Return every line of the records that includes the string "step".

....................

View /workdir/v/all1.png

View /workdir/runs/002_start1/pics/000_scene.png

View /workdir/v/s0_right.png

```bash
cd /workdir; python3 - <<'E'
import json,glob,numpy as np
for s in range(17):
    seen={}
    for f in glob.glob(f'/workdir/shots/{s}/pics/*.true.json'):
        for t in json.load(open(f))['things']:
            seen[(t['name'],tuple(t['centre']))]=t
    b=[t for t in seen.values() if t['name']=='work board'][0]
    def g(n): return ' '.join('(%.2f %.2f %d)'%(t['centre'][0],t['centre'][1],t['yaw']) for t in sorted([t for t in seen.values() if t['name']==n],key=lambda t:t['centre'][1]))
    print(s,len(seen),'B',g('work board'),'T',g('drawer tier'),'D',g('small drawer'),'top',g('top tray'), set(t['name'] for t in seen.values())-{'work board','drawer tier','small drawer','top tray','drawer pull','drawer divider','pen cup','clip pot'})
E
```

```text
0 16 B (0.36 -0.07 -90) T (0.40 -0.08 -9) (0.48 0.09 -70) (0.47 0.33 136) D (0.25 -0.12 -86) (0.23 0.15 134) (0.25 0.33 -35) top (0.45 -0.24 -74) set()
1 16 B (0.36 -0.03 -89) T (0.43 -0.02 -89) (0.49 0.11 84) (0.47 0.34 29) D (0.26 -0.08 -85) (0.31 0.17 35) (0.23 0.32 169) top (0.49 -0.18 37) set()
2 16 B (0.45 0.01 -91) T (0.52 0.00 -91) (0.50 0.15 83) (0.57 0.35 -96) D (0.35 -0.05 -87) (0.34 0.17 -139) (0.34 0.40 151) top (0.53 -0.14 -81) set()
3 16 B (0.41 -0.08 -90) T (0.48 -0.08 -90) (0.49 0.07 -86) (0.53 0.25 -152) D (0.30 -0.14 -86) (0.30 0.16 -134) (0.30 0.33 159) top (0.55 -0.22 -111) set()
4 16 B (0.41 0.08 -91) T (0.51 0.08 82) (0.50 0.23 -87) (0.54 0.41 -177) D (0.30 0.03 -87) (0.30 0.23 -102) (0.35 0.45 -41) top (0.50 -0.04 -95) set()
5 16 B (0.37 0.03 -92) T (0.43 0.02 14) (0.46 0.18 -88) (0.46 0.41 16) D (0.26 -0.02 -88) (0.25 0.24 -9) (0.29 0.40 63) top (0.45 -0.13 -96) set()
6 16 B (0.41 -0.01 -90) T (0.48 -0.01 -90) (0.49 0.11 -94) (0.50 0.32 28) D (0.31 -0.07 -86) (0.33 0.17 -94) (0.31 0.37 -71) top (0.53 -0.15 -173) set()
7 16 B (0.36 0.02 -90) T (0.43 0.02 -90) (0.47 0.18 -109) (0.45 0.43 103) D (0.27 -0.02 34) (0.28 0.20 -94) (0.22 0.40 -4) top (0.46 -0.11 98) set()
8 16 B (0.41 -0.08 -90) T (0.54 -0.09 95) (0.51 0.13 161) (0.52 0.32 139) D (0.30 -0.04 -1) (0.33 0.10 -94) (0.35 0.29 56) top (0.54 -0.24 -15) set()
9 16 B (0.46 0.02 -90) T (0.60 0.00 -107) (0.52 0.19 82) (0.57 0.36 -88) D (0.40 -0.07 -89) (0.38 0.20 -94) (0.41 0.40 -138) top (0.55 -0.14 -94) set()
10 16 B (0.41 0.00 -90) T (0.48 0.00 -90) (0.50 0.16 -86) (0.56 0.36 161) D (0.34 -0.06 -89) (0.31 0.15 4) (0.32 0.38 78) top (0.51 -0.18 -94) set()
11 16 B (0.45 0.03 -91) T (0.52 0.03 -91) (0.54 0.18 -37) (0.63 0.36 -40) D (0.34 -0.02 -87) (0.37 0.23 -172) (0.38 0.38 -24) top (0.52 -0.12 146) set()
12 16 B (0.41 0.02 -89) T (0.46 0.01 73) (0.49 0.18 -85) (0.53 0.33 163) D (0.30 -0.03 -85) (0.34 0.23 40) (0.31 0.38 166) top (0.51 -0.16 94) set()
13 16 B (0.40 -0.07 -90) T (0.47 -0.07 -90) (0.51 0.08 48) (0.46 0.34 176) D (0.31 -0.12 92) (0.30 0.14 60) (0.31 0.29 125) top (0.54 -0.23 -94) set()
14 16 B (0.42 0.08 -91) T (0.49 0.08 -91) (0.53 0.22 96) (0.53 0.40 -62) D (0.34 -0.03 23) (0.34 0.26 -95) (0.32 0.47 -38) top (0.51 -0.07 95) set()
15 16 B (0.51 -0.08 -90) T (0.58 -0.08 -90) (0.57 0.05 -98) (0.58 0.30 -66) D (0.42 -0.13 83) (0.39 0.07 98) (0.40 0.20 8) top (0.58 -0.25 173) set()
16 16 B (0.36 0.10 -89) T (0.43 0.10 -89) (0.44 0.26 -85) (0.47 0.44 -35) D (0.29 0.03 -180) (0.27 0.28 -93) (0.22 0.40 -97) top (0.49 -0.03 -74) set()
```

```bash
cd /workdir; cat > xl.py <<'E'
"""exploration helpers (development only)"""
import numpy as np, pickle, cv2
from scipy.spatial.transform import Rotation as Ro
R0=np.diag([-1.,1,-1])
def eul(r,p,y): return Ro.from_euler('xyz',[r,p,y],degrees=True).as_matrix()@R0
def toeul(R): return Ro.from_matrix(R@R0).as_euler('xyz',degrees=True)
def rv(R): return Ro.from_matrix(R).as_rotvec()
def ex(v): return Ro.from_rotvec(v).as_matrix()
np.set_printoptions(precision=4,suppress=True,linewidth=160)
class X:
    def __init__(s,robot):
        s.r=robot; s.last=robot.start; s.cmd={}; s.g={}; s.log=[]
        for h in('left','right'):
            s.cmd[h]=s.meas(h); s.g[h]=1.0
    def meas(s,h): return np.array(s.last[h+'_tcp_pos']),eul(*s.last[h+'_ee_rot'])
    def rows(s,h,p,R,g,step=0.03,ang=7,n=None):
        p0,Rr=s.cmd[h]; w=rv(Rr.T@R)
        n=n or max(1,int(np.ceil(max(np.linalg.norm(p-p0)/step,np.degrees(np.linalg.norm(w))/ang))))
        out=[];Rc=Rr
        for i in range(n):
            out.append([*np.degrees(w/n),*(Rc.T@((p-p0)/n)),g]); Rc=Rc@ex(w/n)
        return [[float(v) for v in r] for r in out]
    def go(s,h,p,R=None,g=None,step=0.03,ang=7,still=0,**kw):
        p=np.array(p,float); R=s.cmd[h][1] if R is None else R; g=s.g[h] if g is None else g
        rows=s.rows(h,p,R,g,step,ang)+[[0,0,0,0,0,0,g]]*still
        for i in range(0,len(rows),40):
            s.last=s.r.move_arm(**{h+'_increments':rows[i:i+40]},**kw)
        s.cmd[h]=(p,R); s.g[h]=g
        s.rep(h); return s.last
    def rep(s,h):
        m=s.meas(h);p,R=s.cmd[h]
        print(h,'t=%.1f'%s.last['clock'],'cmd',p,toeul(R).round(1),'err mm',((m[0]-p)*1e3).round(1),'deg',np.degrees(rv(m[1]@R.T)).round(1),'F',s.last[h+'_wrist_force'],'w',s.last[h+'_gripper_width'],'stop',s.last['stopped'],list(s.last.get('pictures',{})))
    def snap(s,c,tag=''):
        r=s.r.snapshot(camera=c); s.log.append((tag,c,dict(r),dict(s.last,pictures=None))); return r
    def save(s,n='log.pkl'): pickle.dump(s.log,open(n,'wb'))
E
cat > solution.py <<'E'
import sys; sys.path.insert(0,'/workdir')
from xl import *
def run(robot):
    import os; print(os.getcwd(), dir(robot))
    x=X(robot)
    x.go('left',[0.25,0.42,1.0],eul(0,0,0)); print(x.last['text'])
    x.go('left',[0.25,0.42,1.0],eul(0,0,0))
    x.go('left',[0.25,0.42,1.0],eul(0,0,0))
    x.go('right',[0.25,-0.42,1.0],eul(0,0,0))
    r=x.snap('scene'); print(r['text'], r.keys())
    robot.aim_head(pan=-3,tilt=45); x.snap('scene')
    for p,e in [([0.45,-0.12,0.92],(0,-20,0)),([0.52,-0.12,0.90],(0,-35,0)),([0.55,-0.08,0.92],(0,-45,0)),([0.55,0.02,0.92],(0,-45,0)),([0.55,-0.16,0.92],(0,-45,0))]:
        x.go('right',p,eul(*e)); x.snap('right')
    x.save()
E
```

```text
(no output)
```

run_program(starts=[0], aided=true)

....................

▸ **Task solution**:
    def rows(s,h,p,R,g,step=0.03,ang=7,n=None):
        n=n or max(1,int(np.ceil(max(np.linalg.norm(p-p0)/step,np.degrees(np.linalg.norm(w))/ang))))
    def go(s,h,p,R=None,g=None,step=0.03,ang=7,still=0,**kw):
        rows=s.rows(h,p,R,g,step,ang)+[[0,0,0,0,0,0,g]]*still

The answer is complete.